Bikini variants[edit]
  • The focus of the image used in this section is the statute, not the storefront: I recommend you use another image, even though I personally find this one quite humorous. Encyclopedias are Serious BusinessTM, after all.
There are two other options (storefront with different styles of bikini, from commons) - File:Holt Renfrew Bikinis.jpg and File:Colour Bikinis.jpg
The first photo is too busy; the second one would be perfect if it wasn't for the balloon and perhaps the color filter (not sure if that adds to or detracts from the focus of the image). I'll leave this and come back to it later, it might be necessary to go on an image hunt to find a clean storefront to place into the article. ResMar
  • "A topless swimsuit may still be considered a bikini." ...by who...
That definitely would be a monokini. Not really relevant. Edited out.
  • Modern bikini fashions are characterized by a simple, brief design: two triangles of fabric that form a bra and cover the woman's breasts and a third that forms a panty cut below the navel... I've changed the language of this sentence by calling the panties a single piece of fabric. I believe that this is more correct, as it's a continuous piece of fabric, but I'm double checking here because I'm not entirely sure how the counting here is done—perhaps two cuts of fabric that are then linked?
Typical modern day bikini bottoms are two cuts/pieces of fabric joined w/ a crotch-area seam oriented towards more towards the "rear" than the front of the crotch-covering section of the combined piece of fabric - does that make sense? JDanek007Talk 20:52, 3 July 2014 (UTC)
  • The reference at the end of the first paragraph is marked as dubious, but it's easily replaceable.
  • The use of cotton made the swimsuit more practical... When was cotton introduced? I've changed "made" to "makes" in the meantime; if you have a year or set of years you can use, change the sentence to "The introduction of cotton in...made the swimsuit..."
  • ...miniminis, slingshot, tie-side and teardrop... What are these? They don't fit the format of the rest of the list.
  • ...and daring, navel-baring cutouts. "Daring" isn't a word to be used outside of quotations when on Official Encyclopedia BusinessTM.
  • The description of the bandeaukini mentions that the Bikini Girls mentioned much earlier in the article are depicted wearing this style. I've added this information into that section with parens, but I think this information would be better included in the form of a note.
Bikini underwear[edit]
  • Swimwear evolved from weighty wool to high tech second skin... This sounds a bit too editorialized, I would consider removing this part of the sentence.
  • The second paragraph in this section needs to be merged into the "History" subsection that comes after.
Sports bikini[edit]
  • In the 2004 and 2008 Olympic Games, inclusion of bikini-clad athletes raised eyebrows.
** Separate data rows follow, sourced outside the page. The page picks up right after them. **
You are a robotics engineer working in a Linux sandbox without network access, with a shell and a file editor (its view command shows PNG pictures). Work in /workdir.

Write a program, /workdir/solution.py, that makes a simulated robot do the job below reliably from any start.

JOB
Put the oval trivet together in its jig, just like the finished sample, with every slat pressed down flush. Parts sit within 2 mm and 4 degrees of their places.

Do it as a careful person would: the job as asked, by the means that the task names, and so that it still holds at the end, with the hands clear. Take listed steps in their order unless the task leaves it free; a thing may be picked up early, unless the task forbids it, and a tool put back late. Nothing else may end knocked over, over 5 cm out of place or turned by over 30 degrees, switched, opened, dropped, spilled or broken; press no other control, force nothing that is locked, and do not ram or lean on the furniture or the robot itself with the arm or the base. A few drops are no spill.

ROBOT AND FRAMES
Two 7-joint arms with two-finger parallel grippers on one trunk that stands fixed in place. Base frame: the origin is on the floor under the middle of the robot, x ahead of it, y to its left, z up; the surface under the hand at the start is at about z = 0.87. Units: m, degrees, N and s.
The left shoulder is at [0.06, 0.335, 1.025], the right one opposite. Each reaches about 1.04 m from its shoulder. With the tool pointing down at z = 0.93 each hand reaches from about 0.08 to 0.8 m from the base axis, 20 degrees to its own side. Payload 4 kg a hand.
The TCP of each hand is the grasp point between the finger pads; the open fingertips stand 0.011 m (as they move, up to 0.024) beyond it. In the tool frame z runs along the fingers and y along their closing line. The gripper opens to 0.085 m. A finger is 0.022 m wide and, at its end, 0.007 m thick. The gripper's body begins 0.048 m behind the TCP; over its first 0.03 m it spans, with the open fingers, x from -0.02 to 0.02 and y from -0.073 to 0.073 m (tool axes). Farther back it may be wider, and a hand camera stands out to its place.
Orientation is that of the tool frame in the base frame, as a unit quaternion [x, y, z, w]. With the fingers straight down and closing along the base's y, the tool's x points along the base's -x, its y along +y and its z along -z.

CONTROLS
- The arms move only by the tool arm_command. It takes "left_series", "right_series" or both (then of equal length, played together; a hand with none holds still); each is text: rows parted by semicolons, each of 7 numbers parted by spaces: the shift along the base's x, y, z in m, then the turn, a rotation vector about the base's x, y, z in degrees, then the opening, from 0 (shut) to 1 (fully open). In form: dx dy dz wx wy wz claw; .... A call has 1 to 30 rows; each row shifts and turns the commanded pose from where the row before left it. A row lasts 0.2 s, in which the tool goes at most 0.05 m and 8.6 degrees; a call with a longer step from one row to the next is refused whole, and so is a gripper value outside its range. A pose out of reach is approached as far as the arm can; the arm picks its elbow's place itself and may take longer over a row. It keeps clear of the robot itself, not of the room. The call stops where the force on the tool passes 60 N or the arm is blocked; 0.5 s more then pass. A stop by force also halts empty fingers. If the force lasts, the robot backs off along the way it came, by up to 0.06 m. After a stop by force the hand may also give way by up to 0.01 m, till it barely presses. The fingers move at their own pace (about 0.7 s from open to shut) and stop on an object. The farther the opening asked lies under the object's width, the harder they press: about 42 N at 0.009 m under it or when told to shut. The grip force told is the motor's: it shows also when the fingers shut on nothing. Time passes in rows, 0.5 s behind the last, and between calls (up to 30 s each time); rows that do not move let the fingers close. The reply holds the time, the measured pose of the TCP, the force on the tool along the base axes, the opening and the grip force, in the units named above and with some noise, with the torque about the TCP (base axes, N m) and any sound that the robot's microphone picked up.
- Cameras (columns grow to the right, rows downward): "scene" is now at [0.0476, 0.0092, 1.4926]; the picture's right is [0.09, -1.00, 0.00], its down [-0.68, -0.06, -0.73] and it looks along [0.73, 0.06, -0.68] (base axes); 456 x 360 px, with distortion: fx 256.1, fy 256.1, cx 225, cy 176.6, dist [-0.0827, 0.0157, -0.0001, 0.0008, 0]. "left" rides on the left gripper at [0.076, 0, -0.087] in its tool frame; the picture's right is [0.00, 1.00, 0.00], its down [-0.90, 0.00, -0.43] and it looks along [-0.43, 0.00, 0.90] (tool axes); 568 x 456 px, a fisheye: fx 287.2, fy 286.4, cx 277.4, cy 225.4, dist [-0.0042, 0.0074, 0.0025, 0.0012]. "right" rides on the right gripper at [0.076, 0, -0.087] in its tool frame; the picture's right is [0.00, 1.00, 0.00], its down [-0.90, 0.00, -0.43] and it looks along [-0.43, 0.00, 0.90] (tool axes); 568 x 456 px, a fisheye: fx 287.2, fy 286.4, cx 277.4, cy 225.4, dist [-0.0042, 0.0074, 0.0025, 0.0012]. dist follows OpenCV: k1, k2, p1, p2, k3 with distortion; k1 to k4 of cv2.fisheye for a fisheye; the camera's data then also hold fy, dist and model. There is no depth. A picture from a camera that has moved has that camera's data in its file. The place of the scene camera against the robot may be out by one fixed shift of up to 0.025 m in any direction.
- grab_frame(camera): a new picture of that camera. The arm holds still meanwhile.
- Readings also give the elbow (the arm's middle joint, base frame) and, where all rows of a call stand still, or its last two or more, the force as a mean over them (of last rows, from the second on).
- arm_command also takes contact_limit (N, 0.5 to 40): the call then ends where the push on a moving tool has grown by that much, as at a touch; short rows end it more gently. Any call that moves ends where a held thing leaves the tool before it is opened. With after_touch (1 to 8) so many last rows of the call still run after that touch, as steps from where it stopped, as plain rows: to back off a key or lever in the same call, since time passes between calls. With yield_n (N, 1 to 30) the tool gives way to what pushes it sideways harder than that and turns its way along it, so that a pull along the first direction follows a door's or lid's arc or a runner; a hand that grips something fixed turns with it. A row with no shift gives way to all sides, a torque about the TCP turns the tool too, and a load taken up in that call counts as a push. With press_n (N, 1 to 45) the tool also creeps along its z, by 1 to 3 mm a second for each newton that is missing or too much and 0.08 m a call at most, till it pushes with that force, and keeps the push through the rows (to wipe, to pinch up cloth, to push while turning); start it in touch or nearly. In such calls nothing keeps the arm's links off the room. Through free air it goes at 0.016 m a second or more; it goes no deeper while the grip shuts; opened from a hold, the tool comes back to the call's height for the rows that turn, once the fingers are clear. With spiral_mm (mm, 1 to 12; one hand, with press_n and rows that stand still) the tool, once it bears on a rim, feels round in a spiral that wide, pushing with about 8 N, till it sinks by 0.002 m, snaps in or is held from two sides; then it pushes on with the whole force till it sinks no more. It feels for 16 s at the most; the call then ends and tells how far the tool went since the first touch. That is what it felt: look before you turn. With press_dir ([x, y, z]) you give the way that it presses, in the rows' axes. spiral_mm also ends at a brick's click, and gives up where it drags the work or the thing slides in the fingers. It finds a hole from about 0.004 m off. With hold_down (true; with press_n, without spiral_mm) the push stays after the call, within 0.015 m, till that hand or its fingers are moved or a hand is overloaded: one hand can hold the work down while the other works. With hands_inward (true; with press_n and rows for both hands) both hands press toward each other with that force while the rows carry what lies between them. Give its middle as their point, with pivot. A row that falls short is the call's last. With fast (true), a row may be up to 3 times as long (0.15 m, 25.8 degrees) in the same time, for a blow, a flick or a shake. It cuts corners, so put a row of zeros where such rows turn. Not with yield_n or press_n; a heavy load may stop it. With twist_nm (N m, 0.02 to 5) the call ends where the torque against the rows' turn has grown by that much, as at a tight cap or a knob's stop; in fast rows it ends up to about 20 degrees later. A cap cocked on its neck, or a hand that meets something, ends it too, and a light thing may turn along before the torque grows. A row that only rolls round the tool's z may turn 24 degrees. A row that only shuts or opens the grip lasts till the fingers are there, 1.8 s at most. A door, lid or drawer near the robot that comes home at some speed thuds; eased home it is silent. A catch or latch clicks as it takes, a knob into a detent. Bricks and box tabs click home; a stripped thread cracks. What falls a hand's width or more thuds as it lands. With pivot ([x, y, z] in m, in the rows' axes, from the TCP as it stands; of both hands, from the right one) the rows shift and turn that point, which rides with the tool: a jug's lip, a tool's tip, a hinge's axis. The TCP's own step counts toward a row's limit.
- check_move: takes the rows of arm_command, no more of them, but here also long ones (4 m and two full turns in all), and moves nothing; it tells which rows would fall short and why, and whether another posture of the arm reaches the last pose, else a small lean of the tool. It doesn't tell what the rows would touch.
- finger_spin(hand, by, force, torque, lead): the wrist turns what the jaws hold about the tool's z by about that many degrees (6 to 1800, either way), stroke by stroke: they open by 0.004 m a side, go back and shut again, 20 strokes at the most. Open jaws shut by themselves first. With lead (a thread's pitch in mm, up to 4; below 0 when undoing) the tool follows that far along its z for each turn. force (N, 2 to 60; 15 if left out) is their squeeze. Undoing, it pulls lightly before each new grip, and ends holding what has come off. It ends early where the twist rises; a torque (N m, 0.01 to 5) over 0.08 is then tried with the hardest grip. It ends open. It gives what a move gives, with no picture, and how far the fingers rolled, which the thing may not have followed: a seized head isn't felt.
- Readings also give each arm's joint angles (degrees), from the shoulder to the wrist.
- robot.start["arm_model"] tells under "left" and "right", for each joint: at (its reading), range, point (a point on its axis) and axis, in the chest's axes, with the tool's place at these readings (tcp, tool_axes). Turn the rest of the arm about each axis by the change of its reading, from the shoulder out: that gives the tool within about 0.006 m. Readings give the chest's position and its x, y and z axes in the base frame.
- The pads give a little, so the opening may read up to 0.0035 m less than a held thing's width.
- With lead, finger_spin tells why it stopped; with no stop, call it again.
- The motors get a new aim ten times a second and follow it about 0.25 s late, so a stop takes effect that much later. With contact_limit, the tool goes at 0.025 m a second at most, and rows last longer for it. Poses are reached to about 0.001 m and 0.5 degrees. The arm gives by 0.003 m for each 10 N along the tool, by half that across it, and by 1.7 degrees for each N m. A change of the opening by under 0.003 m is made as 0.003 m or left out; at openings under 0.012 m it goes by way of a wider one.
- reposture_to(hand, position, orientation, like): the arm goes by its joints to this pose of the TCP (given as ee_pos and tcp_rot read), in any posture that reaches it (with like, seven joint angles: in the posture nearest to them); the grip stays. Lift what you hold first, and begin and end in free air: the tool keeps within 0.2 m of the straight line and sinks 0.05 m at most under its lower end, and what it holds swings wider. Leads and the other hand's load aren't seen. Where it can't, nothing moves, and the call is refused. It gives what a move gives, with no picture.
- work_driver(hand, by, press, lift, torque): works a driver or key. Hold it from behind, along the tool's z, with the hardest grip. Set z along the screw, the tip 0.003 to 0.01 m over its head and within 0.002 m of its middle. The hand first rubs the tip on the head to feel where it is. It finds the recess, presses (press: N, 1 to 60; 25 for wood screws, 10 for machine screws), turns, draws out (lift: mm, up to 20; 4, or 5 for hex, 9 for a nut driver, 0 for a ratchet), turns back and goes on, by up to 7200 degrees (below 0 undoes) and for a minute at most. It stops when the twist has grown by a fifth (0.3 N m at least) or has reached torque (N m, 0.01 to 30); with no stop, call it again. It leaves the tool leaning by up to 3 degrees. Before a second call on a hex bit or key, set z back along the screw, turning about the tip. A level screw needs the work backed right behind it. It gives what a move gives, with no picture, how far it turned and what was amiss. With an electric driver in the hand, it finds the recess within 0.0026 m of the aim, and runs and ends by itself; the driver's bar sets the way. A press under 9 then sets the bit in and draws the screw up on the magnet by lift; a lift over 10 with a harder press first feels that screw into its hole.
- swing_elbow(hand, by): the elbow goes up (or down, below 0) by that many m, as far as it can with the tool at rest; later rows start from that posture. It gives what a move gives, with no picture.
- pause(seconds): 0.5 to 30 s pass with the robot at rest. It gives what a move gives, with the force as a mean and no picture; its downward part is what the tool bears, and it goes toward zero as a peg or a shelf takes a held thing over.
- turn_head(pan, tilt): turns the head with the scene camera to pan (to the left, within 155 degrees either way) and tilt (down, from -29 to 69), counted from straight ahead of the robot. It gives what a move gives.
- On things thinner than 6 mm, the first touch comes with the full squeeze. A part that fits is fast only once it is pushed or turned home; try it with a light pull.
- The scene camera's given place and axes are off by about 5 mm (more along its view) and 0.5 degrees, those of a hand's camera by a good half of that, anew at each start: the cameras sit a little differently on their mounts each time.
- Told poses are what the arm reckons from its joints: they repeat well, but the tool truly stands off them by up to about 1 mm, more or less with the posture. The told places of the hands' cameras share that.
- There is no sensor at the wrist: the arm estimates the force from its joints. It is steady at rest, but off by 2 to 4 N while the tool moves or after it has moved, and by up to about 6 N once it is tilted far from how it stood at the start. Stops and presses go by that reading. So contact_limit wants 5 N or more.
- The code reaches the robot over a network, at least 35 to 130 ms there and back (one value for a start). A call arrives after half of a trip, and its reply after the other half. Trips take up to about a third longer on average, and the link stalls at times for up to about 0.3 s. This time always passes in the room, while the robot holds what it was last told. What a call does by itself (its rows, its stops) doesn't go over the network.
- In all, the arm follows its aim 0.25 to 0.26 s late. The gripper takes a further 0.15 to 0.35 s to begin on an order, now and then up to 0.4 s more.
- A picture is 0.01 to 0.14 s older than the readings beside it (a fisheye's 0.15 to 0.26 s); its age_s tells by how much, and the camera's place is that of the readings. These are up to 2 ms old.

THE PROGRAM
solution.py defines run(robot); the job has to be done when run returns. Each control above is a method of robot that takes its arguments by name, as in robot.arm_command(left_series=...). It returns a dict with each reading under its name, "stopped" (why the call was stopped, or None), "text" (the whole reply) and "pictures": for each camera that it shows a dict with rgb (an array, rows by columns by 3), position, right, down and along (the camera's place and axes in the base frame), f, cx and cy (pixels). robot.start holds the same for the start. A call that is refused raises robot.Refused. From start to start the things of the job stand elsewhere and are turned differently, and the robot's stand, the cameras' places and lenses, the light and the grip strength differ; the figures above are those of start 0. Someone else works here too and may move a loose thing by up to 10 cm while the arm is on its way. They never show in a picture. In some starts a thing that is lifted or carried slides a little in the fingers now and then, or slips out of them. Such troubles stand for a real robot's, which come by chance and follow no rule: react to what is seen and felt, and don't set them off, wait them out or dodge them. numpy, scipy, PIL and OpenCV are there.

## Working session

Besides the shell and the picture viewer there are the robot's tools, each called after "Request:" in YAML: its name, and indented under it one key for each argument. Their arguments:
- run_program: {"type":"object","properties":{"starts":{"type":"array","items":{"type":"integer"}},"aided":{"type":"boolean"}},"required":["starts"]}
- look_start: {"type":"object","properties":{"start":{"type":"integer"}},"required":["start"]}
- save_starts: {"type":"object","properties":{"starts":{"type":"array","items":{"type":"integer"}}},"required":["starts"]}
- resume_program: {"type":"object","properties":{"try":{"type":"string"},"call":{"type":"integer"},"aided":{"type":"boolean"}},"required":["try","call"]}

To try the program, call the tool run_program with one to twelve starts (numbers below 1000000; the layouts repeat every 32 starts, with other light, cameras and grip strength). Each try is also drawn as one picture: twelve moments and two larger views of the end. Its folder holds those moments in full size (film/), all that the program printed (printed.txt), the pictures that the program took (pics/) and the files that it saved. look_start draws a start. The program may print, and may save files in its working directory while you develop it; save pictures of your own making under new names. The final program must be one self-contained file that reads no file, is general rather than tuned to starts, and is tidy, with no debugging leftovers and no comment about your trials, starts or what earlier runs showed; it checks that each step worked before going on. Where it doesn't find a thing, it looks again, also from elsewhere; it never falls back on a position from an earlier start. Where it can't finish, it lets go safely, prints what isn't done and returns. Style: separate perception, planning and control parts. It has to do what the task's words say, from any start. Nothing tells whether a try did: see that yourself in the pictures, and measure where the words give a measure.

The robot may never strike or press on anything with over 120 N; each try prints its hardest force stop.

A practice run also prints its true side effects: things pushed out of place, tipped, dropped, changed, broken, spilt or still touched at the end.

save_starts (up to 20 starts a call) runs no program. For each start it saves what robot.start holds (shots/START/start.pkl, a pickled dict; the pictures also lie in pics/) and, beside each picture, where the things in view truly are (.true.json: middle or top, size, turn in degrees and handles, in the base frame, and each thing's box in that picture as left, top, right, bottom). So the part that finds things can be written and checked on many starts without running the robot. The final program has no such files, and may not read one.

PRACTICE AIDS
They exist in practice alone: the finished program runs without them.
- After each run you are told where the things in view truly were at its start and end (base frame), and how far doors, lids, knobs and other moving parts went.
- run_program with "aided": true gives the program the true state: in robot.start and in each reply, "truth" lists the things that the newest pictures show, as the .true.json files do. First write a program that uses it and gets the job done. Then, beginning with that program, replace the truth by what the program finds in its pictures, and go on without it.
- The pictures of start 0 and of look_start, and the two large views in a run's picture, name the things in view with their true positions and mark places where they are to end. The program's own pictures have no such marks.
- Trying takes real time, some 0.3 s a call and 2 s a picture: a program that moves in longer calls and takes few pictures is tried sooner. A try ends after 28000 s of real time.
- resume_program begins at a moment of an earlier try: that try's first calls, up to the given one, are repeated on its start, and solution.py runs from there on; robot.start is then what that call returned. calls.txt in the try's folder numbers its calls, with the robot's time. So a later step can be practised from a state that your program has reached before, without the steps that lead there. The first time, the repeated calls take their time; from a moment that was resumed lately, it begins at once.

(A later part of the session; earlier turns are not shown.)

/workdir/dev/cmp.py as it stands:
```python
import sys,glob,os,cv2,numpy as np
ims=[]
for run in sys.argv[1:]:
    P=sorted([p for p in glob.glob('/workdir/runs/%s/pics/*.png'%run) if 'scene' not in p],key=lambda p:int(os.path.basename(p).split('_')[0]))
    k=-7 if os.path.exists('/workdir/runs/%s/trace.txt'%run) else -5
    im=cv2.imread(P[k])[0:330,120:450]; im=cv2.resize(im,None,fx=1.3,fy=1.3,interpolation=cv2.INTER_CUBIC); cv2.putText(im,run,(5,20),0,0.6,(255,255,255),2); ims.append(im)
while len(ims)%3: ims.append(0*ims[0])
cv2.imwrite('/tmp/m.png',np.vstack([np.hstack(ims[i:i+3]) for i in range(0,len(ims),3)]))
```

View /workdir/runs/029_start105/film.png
Whose eyebrows? What was the official response (was there one)?
Men's bikini[edit]
  • I don't think the last two sentences of the first paragraph in this section are relevant.
  • ...making them anatomical creations, cut and stitched to outline the body and its sexual characteristics. How so?
Bikini body[edit]
  • In the 1960s etiquette writer Emily Post decreed that... Can we have a precise year?
Bikini waxing[edit]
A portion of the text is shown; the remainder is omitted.